Pilots use mock targets to simulate real combat

Source
Global Times
Editor
Huang Panyue
Time
2018-12-07

China's August 1st Aerobatics Team performs with J-10 fighters at the 10th China International Aviation and Aerospace Exhibition in Zhuhai, Guangdong Province, on November 11. Photo: Cui Meng/GT

Chinese warplanes have replaced crosshair targets painted on the ground with mock weapons and equipment in this year's target practice, a move that better simulates actual combat.

Retired armored vehicles, tanks, artillery, missiles, radars and full-sized model planes were hidden in a field, where the People's Liberation Army (PLA) Northern Theater Command deployed warplanes for live-fire target practice with rockets, missiles and bombs, the PLA Daily reported on Wednesday.

The field features a complex terrain, including wild saline-alkali soil, swamps, grassland, forests and lakes, the report said.

The PLA Air Force's Su-35 fighter jets have even begun to switch from static ground targets to buoy targets at sea, China Youth Daily reported on Thursday.

In the past, targets were usually painted on the ground, like a huge circle with a crosshair or mound in the middle, which were obvious and easy to aim at, the PLA Daily reported.

"I could see targets far away, but this year I could not see any," the PLA Daily quoted Zhong Jiayuan, a PLA pilot who has participated in target practice for more than 10 years, as saying.

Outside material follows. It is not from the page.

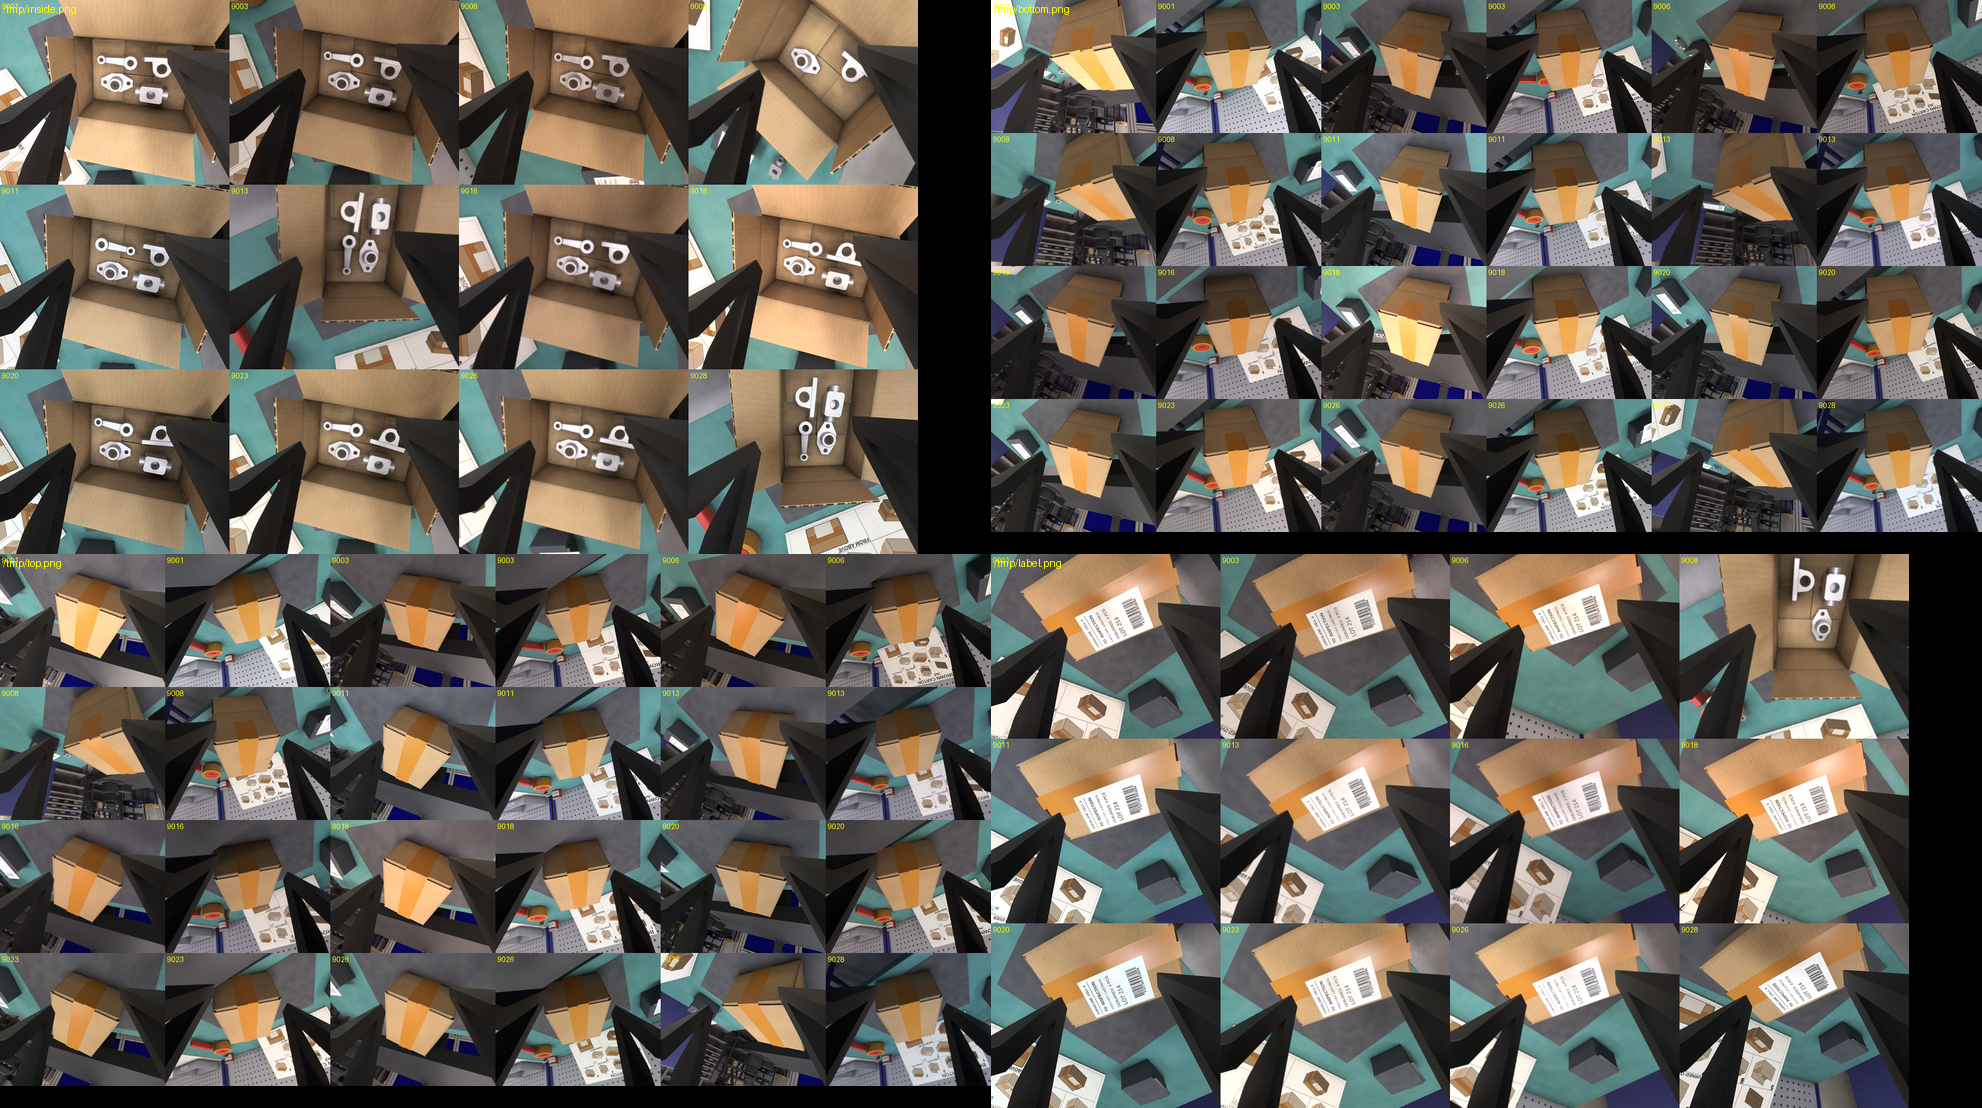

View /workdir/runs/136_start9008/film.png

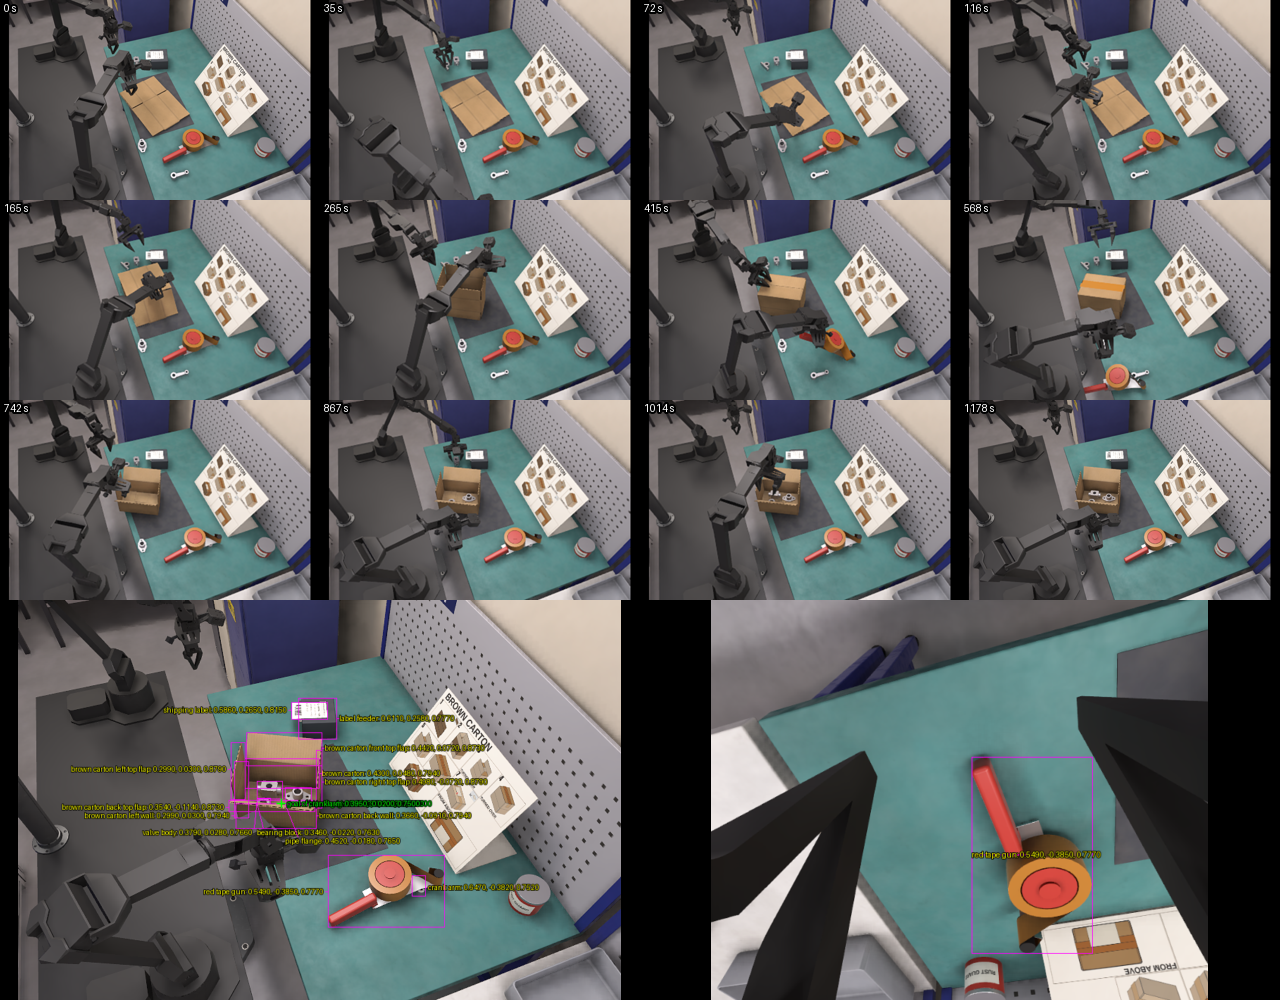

The shift aims to train pilots in not only destroying, but also in searching for targets, the report said.

In actual combat, a target is much different than a crosshair target in terms of the reflection of light and radar wave, making it harder to be spotted, the PLA Daily reported, and troops should not deceive themselves with simple practices that will not help much in combat.

Li Daguang, a professor at the National Defense University of the PLA in Beijing, told the Global Times on Thursday that the Chinese warplane pilots have already mastered shooting static targets, and that it was time to move on to more challenging ones.